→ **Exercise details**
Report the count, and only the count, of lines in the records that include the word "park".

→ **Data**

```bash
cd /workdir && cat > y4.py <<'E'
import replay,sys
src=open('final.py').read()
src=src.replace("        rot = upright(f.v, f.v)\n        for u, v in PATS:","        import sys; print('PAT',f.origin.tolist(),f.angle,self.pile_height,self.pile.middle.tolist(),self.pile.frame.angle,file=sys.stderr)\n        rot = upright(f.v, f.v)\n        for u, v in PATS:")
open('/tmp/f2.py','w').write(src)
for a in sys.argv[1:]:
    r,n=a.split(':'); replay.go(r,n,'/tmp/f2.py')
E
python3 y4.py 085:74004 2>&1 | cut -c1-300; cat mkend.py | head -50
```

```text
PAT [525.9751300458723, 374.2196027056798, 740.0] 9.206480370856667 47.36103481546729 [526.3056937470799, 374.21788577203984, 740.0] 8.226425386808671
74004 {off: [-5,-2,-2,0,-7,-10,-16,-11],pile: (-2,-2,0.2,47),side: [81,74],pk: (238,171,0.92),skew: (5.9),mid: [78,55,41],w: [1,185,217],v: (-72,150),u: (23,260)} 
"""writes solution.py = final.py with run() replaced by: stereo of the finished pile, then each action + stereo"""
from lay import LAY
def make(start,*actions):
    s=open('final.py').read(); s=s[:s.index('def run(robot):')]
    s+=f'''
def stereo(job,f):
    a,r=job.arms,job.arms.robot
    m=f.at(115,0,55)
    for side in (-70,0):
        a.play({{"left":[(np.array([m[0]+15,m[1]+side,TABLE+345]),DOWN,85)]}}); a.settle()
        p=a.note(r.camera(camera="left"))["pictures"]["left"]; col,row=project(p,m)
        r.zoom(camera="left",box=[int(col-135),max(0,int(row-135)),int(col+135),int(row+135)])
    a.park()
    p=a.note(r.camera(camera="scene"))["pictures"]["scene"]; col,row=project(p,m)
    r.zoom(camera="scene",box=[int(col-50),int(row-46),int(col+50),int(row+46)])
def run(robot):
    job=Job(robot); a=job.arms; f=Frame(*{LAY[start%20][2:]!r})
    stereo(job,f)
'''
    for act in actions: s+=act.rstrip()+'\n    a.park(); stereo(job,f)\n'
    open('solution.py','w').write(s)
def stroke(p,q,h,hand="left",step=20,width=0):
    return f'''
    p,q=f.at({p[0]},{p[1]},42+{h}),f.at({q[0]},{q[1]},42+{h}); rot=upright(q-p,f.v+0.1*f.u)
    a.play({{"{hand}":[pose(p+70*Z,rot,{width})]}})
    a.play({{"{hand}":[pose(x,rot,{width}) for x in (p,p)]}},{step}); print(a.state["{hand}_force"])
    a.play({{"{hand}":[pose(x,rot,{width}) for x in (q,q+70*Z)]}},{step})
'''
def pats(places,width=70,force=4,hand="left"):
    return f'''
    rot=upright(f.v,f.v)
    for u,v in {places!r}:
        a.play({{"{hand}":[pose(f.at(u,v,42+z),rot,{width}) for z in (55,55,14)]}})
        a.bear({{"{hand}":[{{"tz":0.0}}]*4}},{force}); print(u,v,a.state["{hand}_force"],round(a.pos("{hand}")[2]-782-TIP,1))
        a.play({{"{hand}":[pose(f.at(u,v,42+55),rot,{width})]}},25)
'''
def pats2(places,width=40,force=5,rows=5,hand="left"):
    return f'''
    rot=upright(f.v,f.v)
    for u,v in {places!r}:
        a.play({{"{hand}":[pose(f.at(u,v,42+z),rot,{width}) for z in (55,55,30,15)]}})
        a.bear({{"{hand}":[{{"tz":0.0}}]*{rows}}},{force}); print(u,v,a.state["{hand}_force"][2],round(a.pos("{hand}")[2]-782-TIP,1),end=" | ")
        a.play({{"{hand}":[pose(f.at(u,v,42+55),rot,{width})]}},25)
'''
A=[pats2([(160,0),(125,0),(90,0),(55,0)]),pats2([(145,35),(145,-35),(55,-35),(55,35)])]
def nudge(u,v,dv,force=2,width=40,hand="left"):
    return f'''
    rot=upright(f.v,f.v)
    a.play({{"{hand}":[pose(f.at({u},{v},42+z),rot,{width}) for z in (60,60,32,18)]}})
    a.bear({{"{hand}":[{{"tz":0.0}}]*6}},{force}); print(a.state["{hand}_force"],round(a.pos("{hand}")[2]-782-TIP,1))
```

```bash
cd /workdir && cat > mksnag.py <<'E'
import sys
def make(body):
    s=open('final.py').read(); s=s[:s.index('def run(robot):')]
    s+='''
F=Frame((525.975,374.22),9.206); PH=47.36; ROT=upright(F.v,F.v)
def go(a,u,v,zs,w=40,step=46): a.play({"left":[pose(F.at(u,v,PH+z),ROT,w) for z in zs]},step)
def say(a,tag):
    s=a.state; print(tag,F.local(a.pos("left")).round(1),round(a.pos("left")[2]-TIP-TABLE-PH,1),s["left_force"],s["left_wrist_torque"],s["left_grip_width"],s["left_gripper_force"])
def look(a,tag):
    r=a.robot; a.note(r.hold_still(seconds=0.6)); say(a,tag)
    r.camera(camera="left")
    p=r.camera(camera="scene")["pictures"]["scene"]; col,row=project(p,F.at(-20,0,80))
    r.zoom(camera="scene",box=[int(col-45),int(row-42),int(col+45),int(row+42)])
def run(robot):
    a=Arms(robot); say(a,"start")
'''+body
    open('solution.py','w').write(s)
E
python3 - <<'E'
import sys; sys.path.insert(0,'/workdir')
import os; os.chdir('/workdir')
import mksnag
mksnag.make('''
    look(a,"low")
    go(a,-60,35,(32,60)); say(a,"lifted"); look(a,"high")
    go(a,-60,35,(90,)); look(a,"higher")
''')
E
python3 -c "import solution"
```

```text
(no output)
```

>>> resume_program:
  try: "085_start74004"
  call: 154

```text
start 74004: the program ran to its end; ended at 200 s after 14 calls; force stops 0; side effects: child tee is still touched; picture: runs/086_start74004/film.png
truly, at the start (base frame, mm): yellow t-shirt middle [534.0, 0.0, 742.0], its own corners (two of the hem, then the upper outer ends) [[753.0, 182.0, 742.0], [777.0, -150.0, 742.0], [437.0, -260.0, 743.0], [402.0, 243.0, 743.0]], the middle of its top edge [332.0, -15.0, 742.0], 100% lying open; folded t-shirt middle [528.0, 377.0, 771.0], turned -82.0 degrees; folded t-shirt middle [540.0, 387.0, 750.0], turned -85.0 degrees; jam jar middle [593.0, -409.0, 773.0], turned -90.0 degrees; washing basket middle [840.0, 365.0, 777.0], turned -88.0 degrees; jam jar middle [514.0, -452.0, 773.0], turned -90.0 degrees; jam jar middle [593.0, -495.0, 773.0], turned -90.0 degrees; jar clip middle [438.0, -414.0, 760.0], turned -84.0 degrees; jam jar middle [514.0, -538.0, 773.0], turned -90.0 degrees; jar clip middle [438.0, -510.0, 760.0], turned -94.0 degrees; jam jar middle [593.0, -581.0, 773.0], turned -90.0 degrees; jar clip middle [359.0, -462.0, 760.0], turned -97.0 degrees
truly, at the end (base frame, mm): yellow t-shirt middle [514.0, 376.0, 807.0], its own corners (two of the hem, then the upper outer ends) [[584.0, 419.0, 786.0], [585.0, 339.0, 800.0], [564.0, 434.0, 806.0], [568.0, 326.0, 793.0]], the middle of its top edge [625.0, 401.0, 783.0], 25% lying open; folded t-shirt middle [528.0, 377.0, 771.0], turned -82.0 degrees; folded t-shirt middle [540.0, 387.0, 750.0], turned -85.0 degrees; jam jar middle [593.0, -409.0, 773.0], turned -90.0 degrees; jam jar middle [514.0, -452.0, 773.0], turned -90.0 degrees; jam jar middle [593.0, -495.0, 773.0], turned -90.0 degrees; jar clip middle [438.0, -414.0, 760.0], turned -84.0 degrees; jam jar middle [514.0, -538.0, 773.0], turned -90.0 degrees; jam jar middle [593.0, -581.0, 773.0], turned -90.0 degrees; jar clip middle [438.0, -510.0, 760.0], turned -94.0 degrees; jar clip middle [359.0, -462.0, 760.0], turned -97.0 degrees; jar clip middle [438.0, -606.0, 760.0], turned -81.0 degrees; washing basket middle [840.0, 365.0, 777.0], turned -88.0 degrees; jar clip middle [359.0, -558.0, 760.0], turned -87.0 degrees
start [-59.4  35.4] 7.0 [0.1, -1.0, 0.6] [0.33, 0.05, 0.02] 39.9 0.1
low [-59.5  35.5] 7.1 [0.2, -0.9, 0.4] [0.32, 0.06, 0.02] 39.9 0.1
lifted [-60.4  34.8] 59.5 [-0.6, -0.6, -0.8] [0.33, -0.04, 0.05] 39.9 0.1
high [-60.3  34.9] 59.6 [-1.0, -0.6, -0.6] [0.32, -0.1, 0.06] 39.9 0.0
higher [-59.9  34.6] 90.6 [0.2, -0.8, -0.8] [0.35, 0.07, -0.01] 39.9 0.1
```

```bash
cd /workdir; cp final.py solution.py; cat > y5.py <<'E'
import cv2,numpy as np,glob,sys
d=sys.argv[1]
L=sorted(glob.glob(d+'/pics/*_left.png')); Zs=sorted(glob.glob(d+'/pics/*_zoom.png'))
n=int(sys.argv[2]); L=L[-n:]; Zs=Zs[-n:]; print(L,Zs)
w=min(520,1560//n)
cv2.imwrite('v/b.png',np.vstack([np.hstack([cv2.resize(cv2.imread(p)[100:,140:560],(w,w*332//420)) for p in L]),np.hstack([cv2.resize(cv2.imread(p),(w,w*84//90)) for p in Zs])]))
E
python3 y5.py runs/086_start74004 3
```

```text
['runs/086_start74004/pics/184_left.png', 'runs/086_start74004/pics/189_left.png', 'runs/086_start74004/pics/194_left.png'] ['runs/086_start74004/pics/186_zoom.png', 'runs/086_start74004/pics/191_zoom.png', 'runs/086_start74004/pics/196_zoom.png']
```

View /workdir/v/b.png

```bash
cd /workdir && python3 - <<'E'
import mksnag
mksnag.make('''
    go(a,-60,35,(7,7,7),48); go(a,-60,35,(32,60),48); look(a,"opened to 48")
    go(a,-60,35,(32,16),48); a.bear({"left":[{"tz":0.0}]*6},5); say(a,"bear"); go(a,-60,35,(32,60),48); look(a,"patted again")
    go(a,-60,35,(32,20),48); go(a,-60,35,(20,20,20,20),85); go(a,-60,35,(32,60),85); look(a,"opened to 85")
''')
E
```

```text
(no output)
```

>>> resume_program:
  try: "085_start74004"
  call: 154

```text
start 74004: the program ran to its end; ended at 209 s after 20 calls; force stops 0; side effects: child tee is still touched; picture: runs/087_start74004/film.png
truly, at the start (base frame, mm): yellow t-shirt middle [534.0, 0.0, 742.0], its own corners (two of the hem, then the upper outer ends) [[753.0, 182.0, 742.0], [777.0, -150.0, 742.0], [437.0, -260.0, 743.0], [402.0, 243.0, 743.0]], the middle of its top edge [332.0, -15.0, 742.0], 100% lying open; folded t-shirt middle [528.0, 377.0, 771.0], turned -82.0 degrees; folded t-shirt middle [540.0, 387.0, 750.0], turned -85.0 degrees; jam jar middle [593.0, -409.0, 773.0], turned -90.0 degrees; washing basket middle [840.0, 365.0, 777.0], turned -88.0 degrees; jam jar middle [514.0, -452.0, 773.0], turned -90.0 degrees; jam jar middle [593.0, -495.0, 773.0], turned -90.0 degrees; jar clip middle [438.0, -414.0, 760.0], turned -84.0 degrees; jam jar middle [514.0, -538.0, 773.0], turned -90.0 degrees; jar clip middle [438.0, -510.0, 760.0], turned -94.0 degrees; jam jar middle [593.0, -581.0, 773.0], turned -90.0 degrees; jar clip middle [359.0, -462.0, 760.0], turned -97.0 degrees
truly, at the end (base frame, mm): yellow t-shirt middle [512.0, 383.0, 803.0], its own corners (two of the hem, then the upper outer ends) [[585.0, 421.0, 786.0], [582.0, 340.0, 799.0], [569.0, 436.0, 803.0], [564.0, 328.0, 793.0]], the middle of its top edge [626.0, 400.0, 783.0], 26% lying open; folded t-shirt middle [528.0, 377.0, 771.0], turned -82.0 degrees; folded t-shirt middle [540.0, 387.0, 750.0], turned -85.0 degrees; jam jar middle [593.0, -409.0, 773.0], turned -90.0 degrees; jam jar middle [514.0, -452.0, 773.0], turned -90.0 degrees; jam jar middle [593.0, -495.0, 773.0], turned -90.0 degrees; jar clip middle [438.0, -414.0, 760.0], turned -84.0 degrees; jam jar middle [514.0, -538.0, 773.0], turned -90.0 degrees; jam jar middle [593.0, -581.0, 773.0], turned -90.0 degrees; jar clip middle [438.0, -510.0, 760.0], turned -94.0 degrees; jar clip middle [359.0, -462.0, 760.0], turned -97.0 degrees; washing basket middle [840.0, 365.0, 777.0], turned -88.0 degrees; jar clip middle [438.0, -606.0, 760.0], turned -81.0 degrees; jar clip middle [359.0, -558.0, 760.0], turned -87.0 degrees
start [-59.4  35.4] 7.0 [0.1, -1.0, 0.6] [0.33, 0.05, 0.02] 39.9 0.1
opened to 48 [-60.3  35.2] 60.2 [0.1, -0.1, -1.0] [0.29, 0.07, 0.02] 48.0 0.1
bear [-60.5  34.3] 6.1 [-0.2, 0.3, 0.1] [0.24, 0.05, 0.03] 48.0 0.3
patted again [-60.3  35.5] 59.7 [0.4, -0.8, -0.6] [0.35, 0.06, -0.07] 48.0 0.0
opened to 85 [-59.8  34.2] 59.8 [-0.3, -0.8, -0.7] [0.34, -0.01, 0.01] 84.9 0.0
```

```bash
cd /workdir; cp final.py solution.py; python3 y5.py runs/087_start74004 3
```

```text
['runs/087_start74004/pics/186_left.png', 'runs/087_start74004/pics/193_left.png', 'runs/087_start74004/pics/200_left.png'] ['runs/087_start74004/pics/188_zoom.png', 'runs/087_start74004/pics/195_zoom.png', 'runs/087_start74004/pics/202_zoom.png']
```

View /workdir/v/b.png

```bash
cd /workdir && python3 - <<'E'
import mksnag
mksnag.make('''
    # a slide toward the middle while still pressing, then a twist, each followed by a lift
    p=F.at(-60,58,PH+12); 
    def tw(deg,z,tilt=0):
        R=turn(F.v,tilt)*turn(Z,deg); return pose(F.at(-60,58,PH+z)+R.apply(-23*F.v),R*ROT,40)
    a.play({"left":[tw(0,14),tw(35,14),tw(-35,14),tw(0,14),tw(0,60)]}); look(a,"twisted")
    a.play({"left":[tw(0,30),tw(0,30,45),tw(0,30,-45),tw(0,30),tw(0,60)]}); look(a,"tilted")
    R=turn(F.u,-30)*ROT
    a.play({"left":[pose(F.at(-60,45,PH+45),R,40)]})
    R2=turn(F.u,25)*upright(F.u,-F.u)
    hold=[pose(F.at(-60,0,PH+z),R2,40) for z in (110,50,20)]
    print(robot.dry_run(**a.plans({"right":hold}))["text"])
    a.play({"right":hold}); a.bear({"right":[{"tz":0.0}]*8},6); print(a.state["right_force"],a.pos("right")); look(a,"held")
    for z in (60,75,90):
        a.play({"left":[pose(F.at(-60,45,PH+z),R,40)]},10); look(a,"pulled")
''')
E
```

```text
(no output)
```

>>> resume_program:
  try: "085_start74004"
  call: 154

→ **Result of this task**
2